One of the most important problems faced by health care providers today is antimicrobial resistance. For years, the Centers for Disease Control and Prevention has been educating providers regarding the judicious use of antibiotics to stem the problem of resistance.1 Despite these efforts, inappropriate use of antibiotics in primary care is still a major problem. One estimate suggests that 50% of prescriptions for respiratory tract infections, which account for approximately half of the antibiotics prescribed in the community setting, are unnecessary.2 This type of behavior is a major problem because it is well established that excessive and inappropriate use of antibiotics can lead to the development of resistance in communities.3,4 Whether these same behaviors can lead to the development of resistance among the individuals who are taking them inappropriately is less clear at this time, particularly in the primary care setting.

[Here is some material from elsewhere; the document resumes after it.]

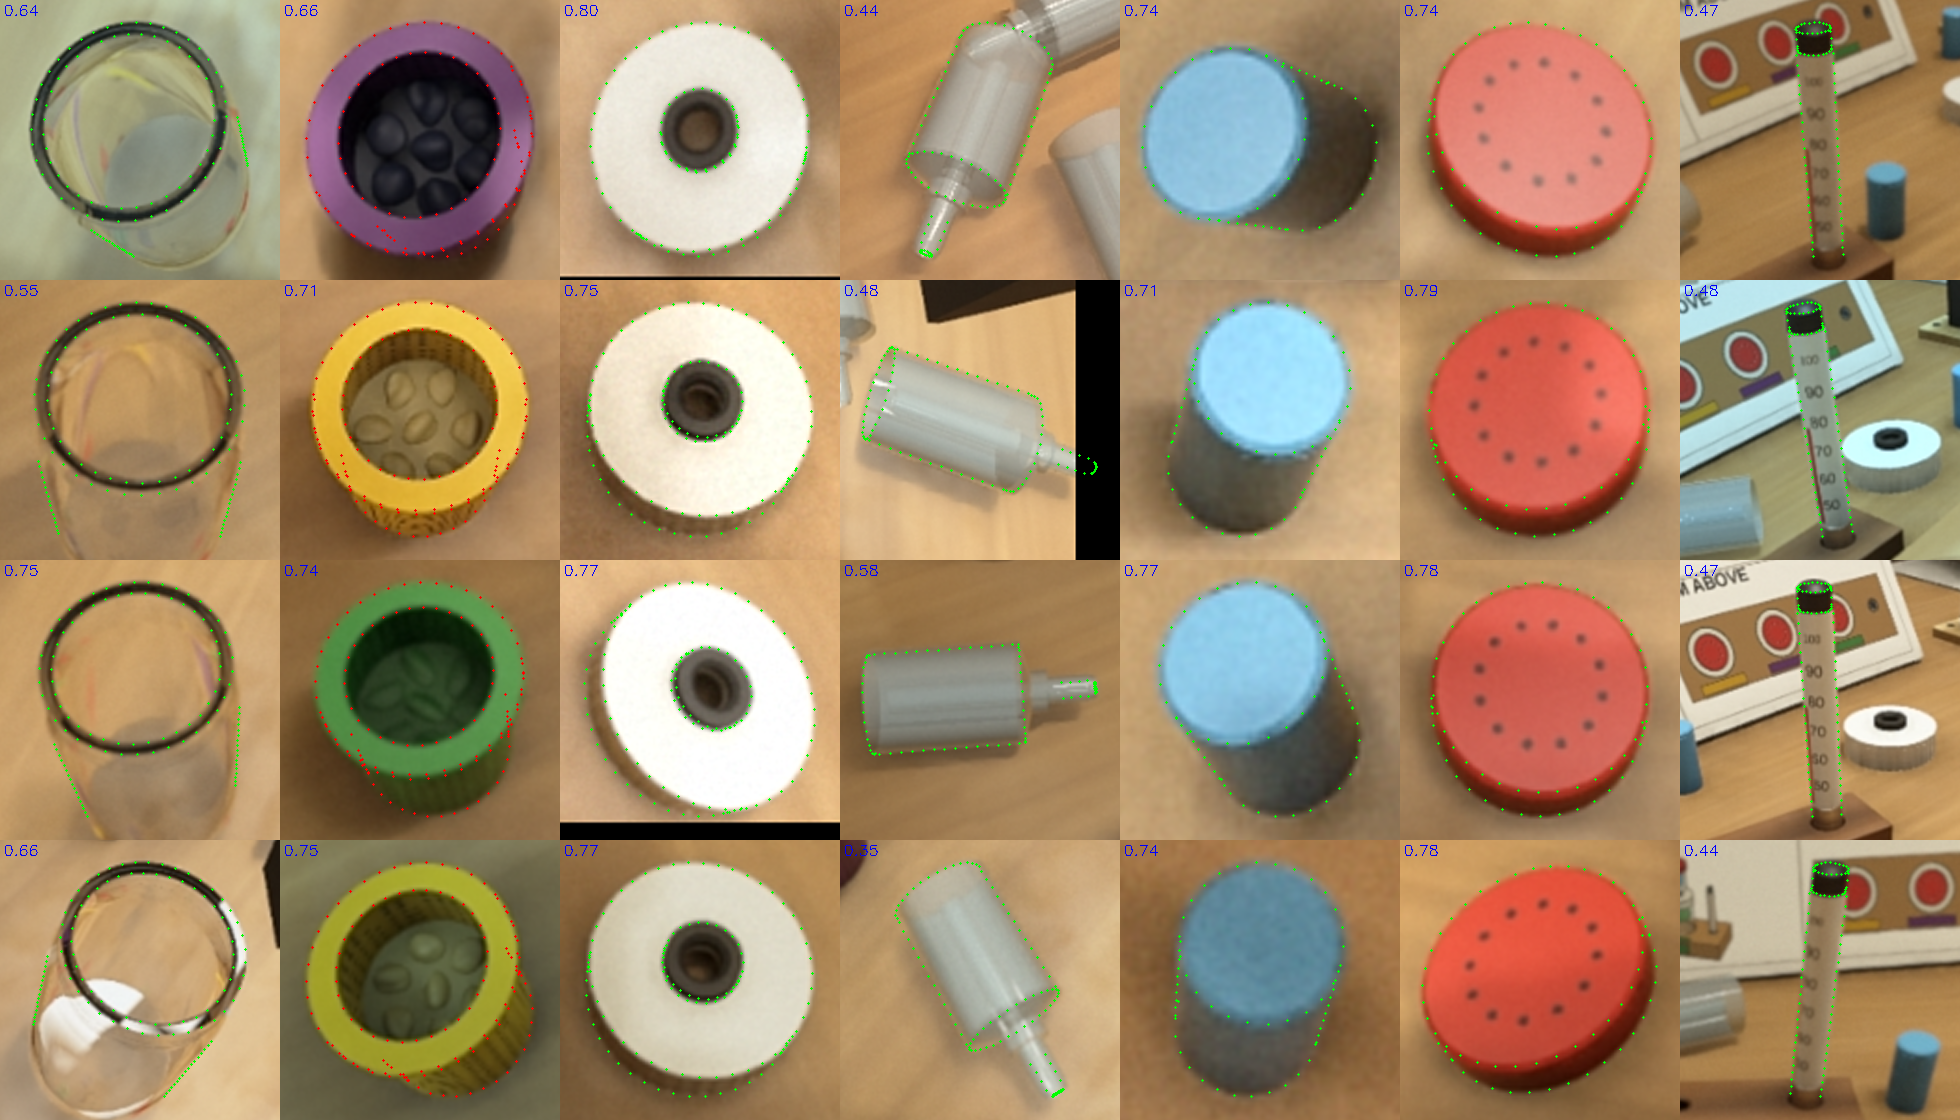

To examine whether the use of antibiotics leads to the development of resistance among individuals, Costelloe and colleagues performed a systematic review and meta-analysis of studies investigating subsequent antibiotic resistance among individuals prescribed antibiotics in primary care.5 They identified 4373 potential studies, but only 24 met the inclusion criteria and were included in the review. Two independent reviewers assessed the quality of the eligible studies and extracted the data. For studies that had similar outcomes, meta-analyses were conducted when possible. Their main aim was to identify if there was an association between antibiotic use and development of resistance among individuals in the primary care setting. In addition, researchers wanted to quantify the strength and duration of such association.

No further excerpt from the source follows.